India’s artisan cheesemakers are pushing boundaries, shaping palates, and celebrating the country’s traditional dairy practices
Creamy, tart, and friggin’ delicious: The pineapple cheese sandwich at Manek Sandwich is a thing of beauty. Three slices of crustless white bread with butter, layered with pyramids of grated processed Amul cheese, pineapple jam, vanilla ice cream, and a ring of canned pineapple, and finished with a flourish of grated cheese for good measure, it’s gone in 60 seconds.
Located in Ahmedabad, the largest city in the Indian state of Gujarat, owner Imtiaz Sheikh’s stall sells thousands of these umami flavor bombs to hungry customers in Manek Chowk, a jewelery market that transforms into a vegetarian street food extravaganza every evening. As exciting as these little bites are, Manek Sandwich’s popularity is not an anomaly: Whether it’s cheese spinach dosas at street food stalls or the paneer butter masala recipe videos on YouTube with 12 million views, cheese and its many iterations are beloved across India. This should come as no surprise when you consider that the country is the largest producer of milk in the world, accounting for 24 percent of the globe’s total milk production.
India loves cheese, but the mass-produced cubes and slices that go into kiddie lunch boxes and are grated over street food are hardly quality products. That’s now changing slowly but surely, thanks to a new generation of artisanal cheesemakers who are pushing boundaries, helping Indians rediscover the country’s traditional dairy practices and appreciate homegrown products — and winning prestigious international awards while they’re at it.
Last November, Eleftheria, a Mumbai-based fromagerie, won big at the World Cheese Awards in Norway when its Brunost, a Norwegian-style whey cheese, was ranked among the top five cheeses in the world, earning a Super Gold for its toffee hue and velvety finish.
“I wanted the Brunost to be perceived as good, and not just as good enough for a cheese coming out of India,” says Mausam Narang, Eleftheria’s founder.

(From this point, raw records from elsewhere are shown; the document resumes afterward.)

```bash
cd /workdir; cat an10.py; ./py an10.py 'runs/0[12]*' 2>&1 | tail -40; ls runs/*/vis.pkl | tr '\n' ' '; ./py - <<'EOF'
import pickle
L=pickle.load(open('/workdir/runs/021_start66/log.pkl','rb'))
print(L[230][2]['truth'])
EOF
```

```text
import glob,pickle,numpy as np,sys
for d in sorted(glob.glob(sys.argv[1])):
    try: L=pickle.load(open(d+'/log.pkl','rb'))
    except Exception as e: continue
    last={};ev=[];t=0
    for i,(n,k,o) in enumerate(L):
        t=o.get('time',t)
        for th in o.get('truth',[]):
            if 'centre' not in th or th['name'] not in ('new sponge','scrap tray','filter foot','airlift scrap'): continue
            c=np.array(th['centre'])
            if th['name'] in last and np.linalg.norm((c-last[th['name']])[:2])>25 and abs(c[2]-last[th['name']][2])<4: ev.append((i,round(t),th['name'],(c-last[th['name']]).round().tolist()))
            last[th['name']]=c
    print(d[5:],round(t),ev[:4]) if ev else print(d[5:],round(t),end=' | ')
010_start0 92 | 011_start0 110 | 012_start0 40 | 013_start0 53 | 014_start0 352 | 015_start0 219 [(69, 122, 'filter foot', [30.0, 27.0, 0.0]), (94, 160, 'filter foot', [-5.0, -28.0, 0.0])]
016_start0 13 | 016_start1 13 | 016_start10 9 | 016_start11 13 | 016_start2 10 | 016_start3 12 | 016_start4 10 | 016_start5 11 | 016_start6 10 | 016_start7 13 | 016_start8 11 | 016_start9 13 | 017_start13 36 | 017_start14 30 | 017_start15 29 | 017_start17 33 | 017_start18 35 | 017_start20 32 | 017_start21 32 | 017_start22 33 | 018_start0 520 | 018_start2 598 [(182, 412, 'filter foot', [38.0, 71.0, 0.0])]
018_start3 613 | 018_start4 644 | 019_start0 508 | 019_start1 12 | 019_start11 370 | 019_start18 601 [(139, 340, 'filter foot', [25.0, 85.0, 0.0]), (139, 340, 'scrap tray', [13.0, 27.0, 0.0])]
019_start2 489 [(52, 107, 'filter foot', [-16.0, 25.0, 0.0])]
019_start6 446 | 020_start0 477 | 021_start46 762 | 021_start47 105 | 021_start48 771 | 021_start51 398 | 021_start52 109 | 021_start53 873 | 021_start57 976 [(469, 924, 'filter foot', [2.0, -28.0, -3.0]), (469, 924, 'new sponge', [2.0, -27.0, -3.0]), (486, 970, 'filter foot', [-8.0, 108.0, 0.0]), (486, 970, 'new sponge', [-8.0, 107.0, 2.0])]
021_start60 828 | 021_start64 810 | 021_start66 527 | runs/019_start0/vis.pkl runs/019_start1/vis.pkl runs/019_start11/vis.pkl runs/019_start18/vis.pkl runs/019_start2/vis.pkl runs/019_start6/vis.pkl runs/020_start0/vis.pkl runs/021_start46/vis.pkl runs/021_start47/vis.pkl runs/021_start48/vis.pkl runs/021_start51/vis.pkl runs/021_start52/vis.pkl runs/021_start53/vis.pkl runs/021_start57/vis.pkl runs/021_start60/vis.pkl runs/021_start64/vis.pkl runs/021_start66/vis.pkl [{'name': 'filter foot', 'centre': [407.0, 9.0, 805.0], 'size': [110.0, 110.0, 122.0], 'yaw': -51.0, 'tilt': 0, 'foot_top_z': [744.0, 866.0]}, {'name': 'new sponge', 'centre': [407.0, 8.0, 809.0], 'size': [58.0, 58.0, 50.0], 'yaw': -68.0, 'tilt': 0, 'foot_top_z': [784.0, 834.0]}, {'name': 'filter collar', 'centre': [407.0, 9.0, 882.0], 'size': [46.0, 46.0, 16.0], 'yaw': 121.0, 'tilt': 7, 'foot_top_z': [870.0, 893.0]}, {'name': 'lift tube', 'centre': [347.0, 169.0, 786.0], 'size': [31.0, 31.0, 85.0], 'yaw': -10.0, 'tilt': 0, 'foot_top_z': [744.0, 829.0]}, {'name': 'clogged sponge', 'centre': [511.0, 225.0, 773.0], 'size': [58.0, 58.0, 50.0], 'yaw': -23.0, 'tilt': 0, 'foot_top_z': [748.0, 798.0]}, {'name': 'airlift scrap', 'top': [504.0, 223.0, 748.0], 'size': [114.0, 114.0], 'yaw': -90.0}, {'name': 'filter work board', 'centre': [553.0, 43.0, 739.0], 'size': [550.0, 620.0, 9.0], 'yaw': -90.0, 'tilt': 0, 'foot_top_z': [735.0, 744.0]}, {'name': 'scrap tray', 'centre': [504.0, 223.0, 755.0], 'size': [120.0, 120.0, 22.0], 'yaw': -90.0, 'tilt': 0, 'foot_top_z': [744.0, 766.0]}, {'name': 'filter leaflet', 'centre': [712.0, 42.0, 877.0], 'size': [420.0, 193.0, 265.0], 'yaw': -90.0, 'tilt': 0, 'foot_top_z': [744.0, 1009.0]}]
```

Eleftheria’s Konark, a rustic, French-style Tomme, also took home a gold at the competition. Since she founded Eleftheria in 2015, Narang has attempted to demystify cheese for Indian diners by including familiar references in her lexicon: her Konark cheese wheel, for example, gets its name from the chariot wheel carved into the Konark temple in the Indian state of Odisha. “The idea is to make cheese as accessible as possible, and take it far away from the intimidating nature that most craft products have,” Narang says.
Since the World Cheese Awards, Narang has seen an uptick in business among different audiences: young parents looking for a quality product for their kids, wedding planners who want something unique to send along with their invites, and hotels and restaurants who are now serving the cheese at their breakfast buffets. “The biggest shift I’ve seen in the recent past is that among urban consumers, artisanal cheese has become a part of their daily lives instead of being relegated to occasion-based eating,” Narang says. “So instead of cheese platters at parties, people are using our cheese in chile cheese toasties, shaving it over pasta, and even using it in Indian dishes. That’s a real sign that we’ve been able to penetrate the market well.”
While the concept of artisanal cheese in India is relatively new, cheesemaking itself has deep roots here. The country’s relationship with dairy is one that goes back centuries, churned with layers of cultural and religious mythologies, colonization, and foreign trade.
Many believe cheesemaking was originally brought to India in the 16th century by the Portuguese. But in 2020, an independent study published in the science journal Nature traced South Asia’s earliest evidence of cheesemaking to the mid- or late third millennium BCE, based on archaeological finds from the Kotada Bhadli settlement, located in Gujarat’s modern-day Kutch district. The study posits that it was natural for nomadic dairy tribes to ferment and preserve dairy products, which in turn gave rise to local cheese varietals.
In the mid-’70s, India’s earliest artisan cheesemakers launched products like Gouda and mozzarella to little fanfare. While the cheeses were popular in the regions where they were manufactured, they rarely made it to plates beyond. In the last five years, however, the artisanal cheese industry has gained significant momentum due in large part to the pandemic-induced lockdowns, which forced (mostly urban) consumers and retailers to explore indigenous options. According to an estimate by the market research firm IMARC Group, India’s cheese market touched 88.9 billion rupees in 2023 and is expected to grow to 512 billion rupees by 2032. According to a 2023 report by Käse, a Chennai-based cheesemaker, the country has less than 30 artisanal cheesemakers, of which just four have managed to scale up enough to sell their products nationally.
Käse is one of them. When the fromagerie launched in 2016, its founders had to spend a considerable amount of time and effort educating consumers about the kinds of cheese they were making. “Back then, customers knew cheddar, feta, mozzarella and burrata, but not much beyond that,” says Käse co-founder Namrata Sundaresan. “Now, people call to inquire if the vegetarian rennet in our cheese is microbial or plant-based. That’s a sea change in customer awareness.”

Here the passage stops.